Dana Strauss (00:16) If you're a physical therapist feeling undervalued, underpaid, or wondering if your six figure education was worth it, this episode is for you. Today we're talking with John Lee, a PT who went from treating pro athletes to getting his MBA at Oxford to founding a healthcare tech company. We're breaking down the economic forces that keep PTs fragmented, why you weren't taught finance in PT school, and most importantly, what you can actually do about it. This is Future Proof PT, episode 18 with John Lee.

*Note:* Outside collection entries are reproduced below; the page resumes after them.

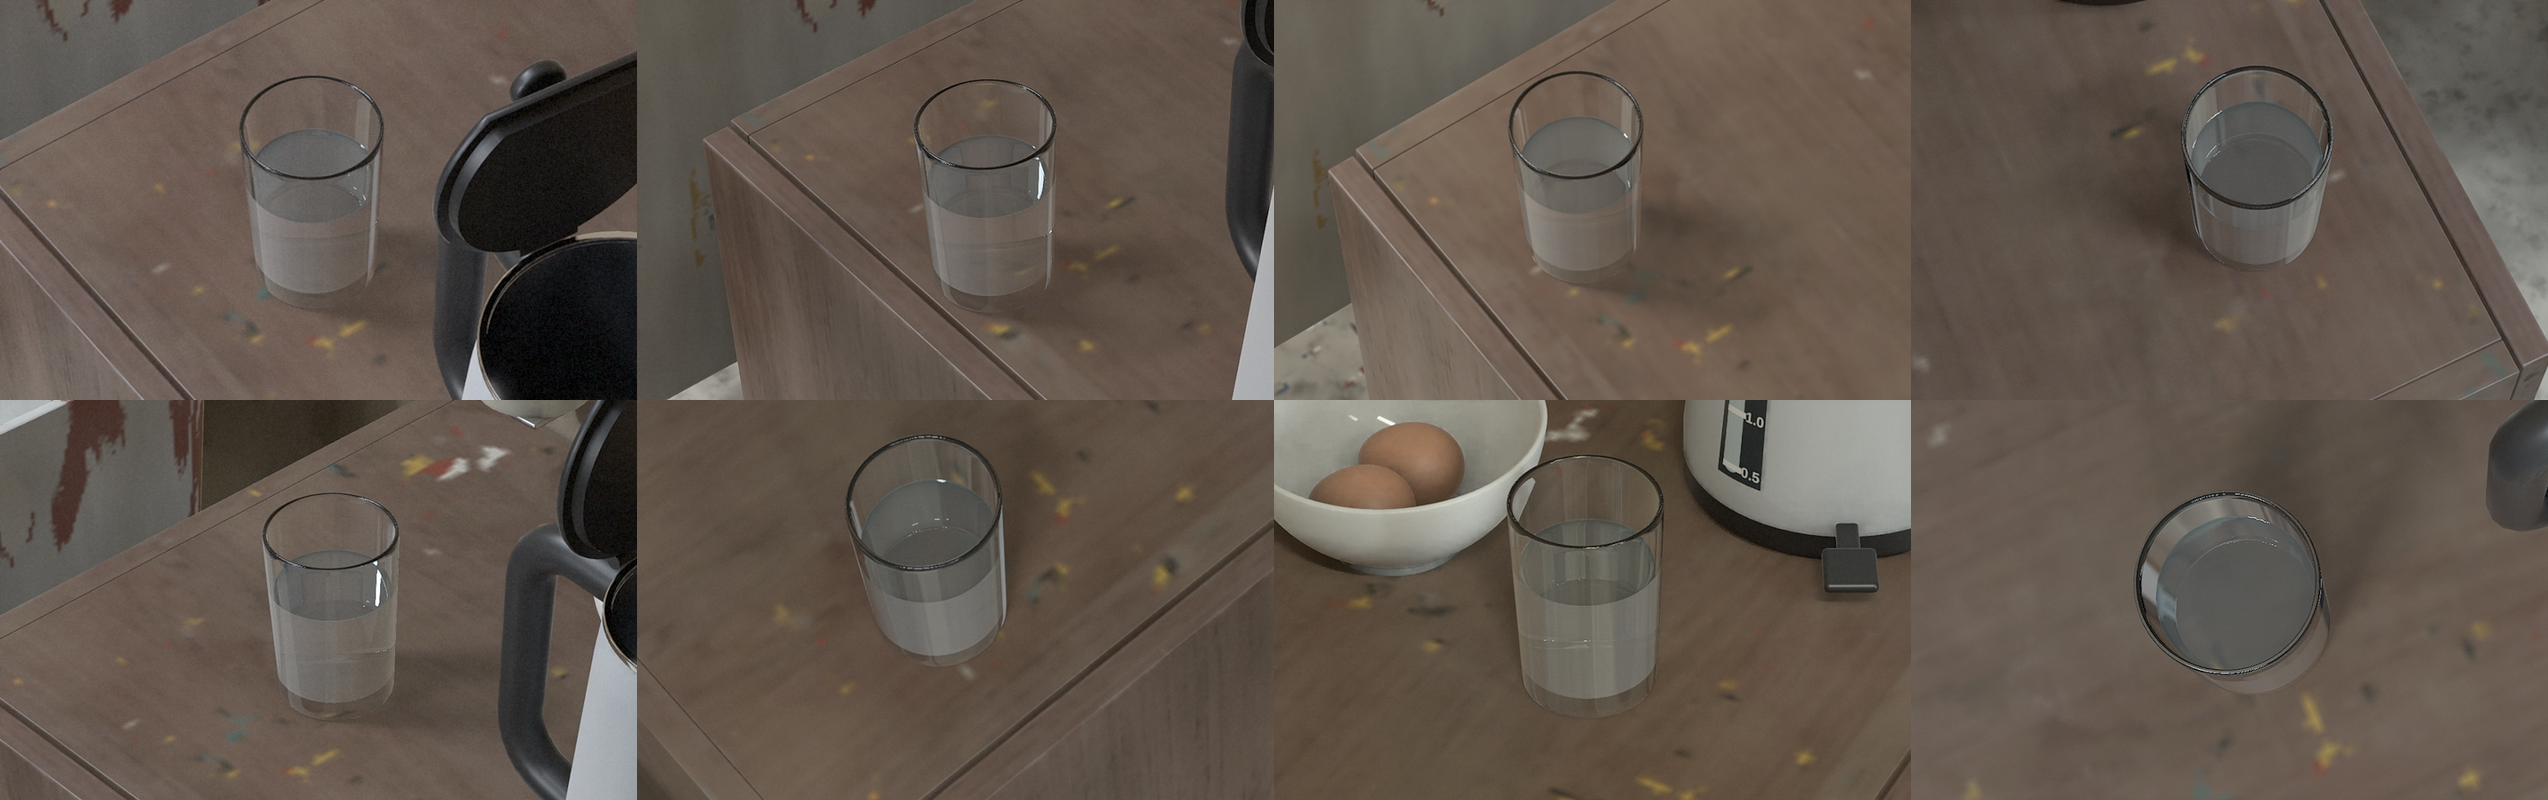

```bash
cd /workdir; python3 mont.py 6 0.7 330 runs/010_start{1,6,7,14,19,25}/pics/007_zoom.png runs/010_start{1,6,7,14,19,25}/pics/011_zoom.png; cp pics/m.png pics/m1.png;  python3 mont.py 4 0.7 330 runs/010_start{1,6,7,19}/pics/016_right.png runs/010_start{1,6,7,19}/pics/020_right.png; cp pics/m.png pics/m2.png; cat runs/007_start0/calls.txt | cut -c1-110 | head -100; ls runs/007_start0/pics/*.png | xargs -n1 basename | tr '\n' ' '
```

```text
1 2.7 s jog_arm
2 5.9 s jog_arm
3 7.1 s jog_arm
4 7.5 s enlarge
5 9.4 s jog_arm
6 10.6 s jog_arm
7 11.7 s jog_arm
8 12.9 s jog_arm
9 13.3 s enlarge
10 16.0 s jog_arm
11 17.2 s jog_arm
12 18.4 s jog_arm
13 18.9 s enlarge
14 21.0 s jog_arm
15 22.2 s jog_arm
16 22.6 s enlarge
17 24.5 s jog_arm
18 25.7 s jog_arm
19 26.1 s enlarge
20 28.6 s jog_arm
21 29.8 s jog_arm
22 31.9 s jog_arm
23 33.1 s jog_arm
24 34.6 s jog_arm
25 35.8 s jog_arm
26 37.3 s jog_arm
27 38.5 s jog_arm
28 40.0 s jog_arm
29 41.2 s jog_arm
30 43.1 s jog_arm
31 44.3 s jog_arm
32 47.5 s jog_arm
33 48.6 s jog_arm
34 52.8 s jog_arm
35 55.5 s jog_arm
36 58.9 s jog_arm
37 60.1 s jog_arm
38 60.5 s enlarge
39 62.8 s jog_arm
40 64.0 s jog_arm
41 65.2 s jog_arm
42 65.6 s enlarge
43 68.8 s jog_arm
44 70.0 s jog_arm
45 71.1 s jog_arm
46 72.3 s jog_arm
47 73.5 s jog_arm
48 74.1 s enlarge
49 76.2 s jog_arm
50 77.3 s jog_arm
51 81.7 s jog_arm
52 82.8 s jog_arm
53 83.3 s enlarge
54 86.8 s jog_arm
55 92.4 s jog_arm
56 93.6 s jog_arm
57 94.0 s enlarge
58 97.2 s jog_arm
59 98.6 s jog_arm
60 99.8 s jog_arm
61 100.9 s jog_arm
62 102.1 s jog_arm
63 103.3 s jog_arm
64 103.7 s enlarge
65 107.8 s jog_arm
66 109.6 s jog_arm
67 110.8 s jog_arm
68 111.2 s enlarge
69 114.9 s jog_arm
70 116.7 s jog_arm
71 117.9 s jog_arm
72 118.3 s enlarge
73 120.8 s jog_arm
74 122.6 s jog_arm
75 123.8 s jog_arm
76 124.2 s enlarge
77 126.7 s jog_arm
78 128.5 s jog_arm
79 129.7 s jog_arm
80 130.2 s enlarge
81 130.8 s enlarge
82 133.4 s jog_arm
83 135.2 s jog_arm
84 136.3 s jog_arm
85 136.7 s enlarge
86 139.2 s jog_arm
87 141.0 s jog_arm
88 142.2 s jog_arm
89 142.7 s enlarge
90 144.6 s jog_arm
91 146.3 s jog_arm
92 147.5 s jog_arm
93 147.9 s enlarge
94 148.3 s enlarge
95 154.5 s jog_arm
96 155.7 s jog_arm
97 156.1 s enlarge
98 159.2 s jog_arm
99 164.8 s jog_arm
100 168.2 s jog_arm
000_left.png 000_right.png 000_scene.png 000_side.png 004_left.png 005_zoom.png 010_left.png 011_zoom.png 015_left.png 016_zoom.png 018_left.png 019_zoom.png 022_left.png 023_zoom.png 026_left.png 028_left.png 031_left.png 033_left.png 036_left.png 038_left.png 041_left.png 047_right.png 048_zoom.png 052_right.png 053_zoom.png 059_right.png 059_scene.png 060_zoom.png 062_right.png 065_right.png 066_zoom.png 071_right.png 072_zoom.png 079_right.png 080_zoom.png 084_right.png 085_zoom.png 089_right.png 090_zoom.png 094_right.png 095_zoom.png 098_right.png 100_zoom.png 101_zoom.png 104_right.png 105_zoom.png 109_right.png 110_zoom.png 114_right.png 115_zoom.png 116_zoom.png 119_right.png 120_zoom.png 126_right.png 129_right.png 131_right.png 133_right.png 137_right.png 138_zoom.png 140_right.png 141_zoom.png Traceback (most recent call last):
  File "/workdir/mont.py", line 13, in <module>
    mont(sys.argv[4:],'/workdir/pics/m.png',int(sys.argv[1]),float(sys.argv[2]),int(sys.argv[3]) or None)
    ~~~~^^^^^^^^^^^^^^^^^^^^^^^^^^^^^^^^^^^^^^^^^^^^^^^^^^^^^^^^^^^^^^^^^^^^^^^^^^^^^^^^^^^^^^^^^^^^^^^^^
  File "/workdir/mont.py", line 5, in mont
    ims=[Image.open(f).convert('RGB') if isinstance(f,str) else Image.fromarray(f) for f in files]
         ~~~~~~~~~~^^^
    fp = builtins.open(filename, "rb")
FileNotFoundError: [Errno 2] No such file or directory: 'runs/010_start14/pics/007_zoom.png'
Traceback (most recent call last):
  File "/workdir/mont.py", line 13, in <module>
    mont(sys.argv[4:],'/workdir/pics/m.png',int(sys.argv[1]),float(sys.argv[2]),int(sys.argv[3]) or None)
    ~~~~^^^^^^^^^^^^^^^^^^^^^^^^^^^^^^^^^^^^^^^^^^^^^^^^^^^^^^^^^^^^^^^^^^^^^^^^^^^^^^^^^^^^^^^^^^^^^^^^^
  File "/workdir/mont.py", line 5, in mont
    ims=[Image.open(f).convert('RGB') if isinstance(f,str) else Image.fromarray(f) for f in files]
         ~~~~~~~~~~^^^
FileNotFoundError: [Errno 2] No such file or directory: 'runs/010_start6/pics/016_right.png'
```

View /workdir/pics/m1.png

Dana Strauss (00:49) Welcome to episode 18 of Future Proof PT. We have a special guest today. John Lee. is a physical therapist with incredible background and story and I am going to kick it right to him to introduce himself before we start our conversation.

Jon Lee (01:05) Hi, I'm John and I'm a physical therapist. I'm currently the co-founder of Pickle and we're an employment data platform for the healthcare industry. My background is I'm a PT by training. I included my residency and my fellowship.

I out of school in the mid 2010s. I practiced in the pro athlete space before moving into community women's health in Portland, Oregon. I went on and got my MBA from the University of Oxford after the first wave of pandemic and moved into vaccine development and consulting for the United Nations during the pandemic before returning to the US about two years ago and starting Pickle with a few really smart folks I met over at Oxford. And I'm really excited to be here today with my friends Alex and Dana.

Alex Bendersky (01:46) Welcome John, welcome Dana, and this is a terrific use of the next 53 minutes to actually discuss the things that are pertinent. And as I was saying, thank you John for being here because I think one of the privileges of being an old geezer like myself is you just continue to meet interesting people. And there's interesting people and then there's smart people and then there's people like you who are both interesting and smart. So it really is a privilege.

So thank you for being here.

Jon Lee (02:15) No problem.

Alex Bendersky (02:17) So I wanted to discuss like the three levers of economics. There's that micro and macro economic points and then there is the massive economic lever that is controversial because like I think in economic terms, right? Like you would question whether it actually exists but for our purpose for Allied Health Field and for

value-based field. I think it's pertinent because the mass economic structure is all about networks, all about network effects and all about community and so all things considered we have this ⁓ allied health community that is poorly structured, that is somewhat siloed and not necessarily open. There is a way of potentially getting this out there and discussing

these more community-based events that can help us transition to the next iteration of our industry, which hopefully will be much more prolific and much more successful. So with that in mind,

I would like to ask you, about a specific term of the mass economic structure and how it relates to a current cohesive network of allied health and specific physical therapy. What is your view? How close-knit are we as a community in physical therapy? Is APTA doing a good job creating this environment? Or are we kind of all over the place? We just don't have that cohesiveness.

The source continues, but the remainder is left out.